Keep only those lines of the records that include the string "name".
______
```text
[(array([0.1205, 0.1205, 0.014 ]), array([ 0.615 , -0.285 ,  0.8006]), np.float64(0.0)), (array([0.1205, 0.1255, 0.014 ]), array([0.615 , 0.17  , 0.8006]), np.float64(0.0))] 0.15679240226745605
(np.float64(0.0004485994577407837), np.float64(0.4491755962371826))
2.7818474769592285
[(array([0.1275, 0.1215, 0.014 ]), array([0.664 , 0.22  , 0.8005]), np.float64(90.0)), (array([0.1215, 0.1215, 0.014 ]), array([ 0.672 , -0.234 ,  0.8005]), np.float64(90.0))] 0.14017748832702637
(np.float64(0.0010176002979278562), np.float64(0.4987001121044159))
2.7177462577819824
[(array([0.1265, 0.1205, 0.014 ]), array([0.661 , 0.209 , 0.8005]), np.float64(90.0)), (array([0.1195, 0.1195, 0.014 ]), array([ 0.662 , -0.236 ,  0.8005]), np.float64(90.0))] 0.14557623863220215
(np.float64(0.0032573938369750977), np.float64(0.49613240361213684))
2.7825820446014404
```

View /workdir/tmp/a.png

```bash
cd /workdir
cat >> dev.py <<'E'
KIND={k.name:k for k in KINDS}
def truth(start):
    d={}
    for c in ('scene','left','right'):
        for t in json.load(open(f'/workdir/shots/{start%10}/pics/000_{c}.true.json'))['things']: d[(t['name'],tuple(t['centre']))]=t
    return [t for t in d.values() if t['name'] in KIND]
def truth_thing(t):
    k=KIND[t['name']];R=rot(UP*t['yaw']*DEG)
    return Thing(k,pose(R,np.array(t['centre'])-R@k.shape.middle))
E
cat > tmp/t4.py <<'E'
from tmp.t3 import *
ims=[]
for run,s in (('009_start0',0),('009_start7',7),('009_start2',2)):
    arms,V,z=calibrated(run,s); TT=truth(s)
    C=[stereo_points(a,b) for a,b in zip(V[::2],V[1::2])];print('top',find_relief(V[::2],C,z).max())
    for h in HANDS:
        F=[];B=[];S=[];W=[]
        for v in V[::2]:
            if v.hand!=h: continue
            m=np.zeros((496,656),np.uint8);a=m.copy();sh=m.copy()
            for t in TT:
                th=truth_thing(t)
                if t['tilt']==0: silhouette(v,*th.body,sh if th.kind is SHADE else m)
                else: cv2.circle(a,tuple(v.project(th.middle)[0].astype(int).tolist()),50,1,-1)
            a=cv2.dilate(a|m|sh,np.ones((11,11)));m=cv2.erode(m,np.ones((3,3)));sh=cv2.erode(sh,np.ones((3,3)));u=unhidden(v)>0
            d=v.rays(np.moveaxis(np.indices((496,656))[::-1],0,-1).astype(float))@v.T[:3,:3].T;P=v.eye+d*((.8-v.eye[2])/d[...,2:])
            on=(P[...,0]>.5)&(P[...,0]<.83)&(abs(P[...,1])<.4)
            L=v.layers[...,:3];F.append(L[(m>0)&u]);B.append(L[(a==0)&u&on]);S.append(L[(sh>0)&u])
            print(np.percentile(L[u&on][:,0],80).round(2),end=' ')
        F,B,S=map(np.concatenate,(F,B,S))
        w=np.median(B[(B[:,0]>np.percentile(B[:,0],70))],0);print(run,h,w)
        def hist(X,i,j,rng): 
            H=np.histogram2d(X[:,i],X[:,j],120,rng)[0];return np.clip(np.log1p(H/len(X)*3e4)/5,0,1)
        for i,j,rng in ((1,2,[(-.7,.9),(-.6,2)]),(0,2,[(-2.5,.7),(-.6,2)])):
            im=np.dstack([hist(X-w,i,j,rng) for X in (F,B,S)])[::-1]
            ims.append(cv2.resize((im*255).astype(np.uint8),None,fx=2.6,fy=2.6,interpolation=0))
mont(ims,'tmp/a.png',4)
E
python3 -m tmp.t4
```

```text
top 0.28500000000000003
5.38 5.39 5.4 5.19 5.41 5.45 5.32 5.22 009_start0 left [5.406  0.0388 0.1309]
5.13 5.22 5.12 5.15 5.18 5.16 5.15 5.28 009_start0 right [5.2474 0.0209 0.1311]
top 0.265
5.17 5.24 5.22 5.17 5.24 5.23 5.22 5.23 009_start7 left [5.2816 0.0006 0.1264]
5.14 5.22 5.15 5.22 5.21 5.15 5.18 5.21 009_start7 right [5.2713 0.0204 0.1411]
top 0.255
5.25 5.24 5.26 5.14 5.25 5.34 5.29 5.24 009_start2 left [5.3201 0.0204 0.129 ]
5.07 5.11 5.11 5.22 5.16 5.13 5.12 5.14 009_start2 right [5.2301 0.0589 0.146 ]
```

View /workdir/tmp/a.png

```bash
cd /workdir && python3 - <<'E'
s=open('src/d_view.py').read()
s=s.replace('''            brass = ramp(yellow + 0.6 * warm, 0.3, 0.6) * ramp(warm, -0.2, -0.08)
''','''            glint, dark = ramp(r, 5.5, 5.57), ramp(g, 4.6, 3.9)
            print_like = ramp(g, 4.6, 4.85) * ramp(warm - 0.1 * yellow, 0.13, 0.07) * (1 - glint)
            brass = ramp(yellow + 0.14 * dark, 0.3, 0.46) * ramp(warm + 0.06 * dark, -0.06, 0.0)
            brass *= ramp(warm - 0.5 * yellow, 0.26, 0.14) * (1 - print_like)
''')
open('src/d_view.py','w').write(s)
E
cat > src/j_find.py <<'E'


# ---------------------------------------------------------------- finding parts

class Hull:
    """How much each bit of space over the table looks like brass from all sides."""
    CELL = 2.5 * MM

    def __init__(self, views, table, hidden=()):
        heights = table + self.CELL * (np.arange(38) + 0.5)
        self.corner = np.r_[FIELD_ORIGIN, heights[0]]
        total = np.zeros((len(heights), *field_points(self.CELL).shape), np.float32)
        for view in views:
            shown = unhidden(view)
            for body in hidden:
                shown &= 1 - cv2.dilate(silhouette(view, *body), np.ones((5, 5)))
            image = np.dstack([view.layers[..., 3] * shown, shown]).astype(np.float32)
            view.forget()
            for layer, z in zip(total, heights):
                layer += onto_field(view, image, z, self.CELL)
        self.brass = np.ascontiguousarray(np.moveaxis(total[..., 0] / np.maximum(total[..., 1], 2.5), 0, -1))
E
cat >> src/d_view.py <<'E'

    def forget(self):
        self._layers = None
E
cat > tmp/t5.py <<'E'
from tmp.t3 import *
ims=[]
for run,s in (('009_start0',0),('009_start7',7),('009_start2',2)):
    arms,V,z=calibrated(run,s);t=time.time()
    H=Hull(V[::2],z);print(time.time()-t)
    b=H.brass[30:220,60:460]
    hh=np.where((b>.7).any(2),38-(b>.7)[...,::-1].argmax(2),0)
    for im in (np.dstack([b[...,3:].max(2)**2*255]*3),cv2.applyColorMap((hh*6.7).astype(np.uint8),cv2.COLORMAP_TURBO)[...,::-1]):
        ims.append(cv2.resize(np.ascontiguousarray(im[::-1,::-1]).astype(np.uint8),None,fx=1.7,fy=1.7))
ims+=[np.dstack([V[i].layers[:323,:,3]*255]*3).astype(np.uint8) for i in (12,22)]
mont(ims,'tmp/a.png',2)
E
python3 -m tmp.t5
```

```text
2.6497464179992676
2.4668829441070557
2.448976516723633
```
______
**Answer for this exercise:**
KIND={k.name:k for k in KINDS}
        for t in json.load(open(f'/workdir/shots/{start%10}/pics/000_{c}.true.json'))['things']: d[(t['name'],tuple(t['centre']))]=t
    return [t for t in d.values() if t['name'] in KIND]
    k=KIND[t['name']];R=rot(UP*t['yaw']*DEG)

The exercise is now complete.